For here is gentleness certainly, but without the historic strength of
will; womanly qualities which need not disgrace a warrior but lacking that
virility which in Donald Cameron endowed them with noble significance.
The man of this portrait could never have given that famous pledge to the
Prince, still less have redeemed it by the unflinching courage, the loyalty and
resource shown by Lochiel throughout the campaign and in the grim days after
Culloden. Here, in short, is one
who, in Charles's own gibe, might have been content to follow the fortunes of
his Prince in the newspapers: emphatically it is not the Lochiel of the
Forty-Five. But although his physical lineaments may,
through the confusion of exile, be lost to posterity, it matters little.
As long as honour has any meaning for Highland people (and when shall it
cease to have?) so long will the Gentle Lochiel be their dearest inspiration.
Even during his lifetime and the bitterness of political strife, his
enemies could find no evil either of motive or of conduct to impute to him: his
nobility was accepted by all. Writing
later - in 1774 – Mrs Grant of Laggan, who did not share his devotion to the
Stewarts, could find only this to say: "I call him gentle because he really
was so…He was like Brutus among the conspirators.
No man sacrificed more domestic comfort to mistaken principle.
No man had clearer views of the fatal result." Two other quotations leapt to my mind as, with
Lochiel, I left the Dining-room, still as it were walking within the aura of the
finest flower of Highland race.
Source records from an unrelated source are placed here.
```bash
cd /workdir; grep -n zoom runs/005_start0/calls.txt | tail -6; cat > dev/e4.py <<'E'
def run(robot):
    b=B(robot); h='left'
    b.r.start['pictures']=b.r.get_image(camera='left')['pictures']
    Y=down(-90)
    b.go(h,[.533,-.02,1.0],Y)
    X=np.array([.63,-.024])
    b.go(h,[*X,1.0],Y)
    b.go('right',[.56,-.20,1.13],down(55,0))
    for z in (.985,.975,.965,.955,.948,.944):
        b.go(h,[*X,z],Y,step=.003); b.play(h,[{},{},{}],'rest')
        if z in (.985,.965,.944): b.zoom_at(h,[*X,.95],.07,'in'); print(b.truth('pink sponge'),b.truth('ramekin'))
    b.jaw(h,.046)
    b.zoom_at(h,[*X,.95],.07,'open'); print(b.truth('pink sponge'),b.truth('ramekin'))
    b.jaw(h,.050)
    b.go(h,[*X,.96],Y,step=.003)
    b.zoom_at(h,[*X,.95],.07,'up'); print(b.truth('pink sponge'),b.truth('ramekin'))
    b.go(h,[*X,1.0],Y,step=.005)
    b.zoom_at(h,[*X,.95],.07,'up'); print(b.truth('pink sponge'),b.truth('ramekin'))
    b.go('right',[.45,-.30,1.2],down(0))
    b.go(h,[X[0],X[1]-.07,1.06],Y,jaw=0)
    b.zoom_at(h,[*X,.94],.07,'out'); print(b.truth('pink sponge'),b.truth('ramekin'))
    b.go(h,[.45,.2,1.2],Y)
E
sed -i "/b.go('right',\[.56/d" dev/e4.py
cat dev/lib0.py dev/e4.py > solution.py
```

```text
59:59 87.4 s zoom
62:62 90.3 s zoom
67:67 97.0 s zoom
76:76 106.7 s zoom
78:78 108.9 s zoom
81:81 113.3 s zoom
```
The
first, from a poet of earlier time and other country, cheapened ad nauseam
though it may be through loose and foolish panegyric, is here the best and
truest of epitaphs: "He was a verray parfit gentil knight."
The other - and I do not hesitate to use it in this connection since his
exile endured but little over a year - begins: "Greater love hath no
man…" On the threshold of that house of glorious
memories, I sought in stumbling fashion to express my thanks to him who, in the
midst of pressing affairs, had yet seen fit to sacrifice well nigh two hours of
his time that others might share the Inspiration of the Past.
And as I took my leave the scudding cloud-wrack parted.
Swift, sudden, like a spear from heaven, a sun-shaft flashed into the
heart of the Achnacarry Beeches. Beneath their shadow the old line endures.